A l’occasion du 8 mars, Journée des droits des femmes, la metteuse en scène et réalisatrice Micha Cotte nous confie un film réalisé en hommage à Jeanne Galzy, née en 1883 à Montpellier et morte en 1977 à Montarnaud. Une très grande écrivaine aussi connue que Colette au début du XXè siècle, tombée dans l’oubli (*), une des toutes premières à avoir évoqué l’homosexualité.

 

 

 

Cette promenade devait être une lecture théâtralisée réalisée aux archives de « Pierres Vives » pour la Journée internationale des femmes. Elle est devenue un film. Devinez pourquoi ?

Après un an de préparation, la nouvelle tombe : il n’y aura pas de présence possible le 8 mars 2021… Restent deux mois pour que le projet de spectacle vivant se métamorphose en un spectacle numérique…
C’est donc avec la caméra que je vais suivre 3 femmes, 3 montpelliéraines qui mènent l’enquête.
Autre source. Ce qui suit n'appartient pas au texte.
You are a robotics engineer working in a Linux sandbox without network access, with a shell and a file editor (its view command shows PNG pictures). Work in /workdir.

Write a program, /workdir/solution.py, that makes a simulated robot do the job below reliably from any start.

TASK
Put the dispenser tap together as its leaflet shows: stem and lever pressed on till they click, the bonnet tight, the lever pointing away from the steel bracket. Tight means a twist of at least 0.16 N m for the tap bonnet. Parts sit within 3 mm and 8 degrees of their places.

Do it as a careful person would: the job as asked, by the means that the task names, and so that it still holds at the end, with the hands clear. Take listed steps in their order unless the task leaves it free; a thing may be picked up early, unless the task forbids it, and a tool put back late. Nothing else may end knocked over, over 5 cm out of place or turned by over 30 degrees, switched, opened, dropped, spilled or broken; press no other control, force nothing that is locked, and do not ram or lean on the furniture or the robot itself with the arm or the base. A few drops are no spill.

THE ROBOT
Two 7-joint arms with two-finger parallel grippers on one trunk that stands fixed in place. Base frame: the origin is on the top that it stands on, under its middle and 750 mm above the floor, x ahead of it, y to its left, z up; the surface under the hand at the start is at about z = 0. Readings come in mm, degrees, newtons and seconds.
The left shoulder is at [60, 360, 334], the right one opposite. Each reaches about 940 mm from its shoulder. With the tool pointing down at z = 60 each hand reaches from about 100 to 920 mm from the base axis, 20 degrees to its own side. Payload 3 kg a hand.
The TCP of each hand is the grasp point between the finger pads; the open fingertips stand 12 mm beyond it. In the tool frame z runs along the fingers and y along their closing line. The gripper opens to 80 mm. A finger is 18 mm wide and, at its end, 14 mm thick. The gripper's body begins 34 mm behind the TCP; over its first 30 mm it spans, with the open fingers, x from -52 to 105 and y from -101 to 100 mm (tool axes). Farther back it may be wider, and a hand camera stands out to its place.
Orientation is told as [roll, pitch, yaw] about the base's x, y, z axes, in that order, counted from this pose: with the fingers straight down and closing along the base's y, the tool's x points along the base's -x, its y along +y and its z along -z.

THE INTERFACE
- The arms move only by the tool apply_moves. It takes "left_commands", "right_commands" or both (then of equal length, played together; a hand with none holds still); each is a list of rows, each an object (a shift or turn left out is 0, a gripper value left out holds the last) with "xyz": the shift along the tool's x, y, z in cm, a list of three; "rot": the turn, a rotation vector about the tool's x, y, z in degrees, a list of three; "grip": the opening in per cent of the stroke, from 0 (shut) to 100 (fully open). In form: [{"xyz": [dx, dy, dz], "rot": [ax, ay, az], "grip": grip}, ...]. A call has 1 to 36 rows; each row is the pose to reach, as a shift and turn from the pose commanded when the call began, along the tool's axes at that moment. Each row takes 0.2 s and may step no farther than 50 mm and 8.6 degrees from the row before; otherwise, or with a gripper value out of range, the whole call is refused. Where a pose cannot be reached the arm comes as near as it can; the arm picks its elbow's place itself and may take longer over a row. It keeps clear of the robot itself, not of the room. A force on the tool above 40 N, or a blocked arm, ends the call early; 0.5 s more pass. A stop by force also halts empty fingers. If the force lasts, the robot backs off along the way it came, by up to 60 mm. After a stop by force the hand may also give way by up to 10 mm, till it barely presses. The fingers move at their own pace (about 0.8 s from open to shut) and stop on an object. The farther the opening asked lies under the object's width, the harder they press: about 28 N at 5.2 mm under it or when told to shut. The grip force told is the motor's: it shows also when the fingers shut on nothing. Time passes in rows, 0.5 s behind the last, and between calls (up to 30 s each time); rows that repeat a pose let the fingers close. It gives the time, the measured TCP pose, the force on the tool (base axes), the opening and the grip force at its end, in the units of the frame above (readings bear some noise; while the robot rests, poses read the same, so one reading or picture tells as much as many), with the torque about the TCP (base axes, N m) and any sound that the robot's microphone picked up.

Hélène Bonnet, Brigitte Rambal et Muriel Pagano ont été mes élèves au conservatoire voilà une trentaine d’années, puis membres de mon “Atelier de Jean Claude Grumberg” dans les années 90 au Théâtre Jean Vilar.

Pourquoi Jeanne Galzy, écrivaine aussi célèbre que son amie Colette au début du XXème siècle a-t-elle sombré dans l’oubli même à Montpellier où elle est née ?

Elles vont découvrir une femme remarquable mais discrète dont l’œuvre révèle les révoltes, les combats, les transgressions, la modernité et surtout l’amour de la vie. A presque 80 ans, elle entreprend une immense saga dont elle écrira les 4 premiers volumes avant sa mort à 93 ans : “La surprise de vivre”. Elle en prévoyait sept !

Micha Cotte

 

 

(*) Écrivaine majeure, Jeanne Galzy avait soufflé le Prix Femina à Henri de Montherlant et Joseph Kessel en 1923, avec son roman “Les Allongés”, le récit de sa convalescence à Berck, suite au traitement d’une tuberculeuse osseuse. Sous le pseudonyme de Galzy, Jeanne Baraduc a publié de 1912 à 1976 vingt-deux romans, sept biographies, des poèmes et des pièces de théâtre.

En 1929, dans “L’initiatrice aux mains vides”, elle évoque une histoire d’amour entre une enseignante et son élève. Une évocation ténue, un frisson qui parcourt toute l’œuvre.

Le silence autour de son œuvre a été rompu grâce à l’excellente biographie  écrite par Raymond Huard (professeur d’histoire contemporaine à la faculté Paul Valéry) qui est le premier à l’avoir remise en lumière en 2009 [“Jeanne Galzy, romancière ou la surprise de vivre”] ensuite, par Michèle Verdelhan, ancienne professeure de sciences du langage à l’Université Paul Valéry de Montpellier qui est parvenue à faire rééditer plusieurs de ses titres par Gallimard et lui a consacré un livre : “Une femme de lettres hors du commun” chez L’Harmattan. A Montpellier, la maison d’édition féministe, Chèvrefeuille étoilée a réédité quant à elle “La Cavalière”.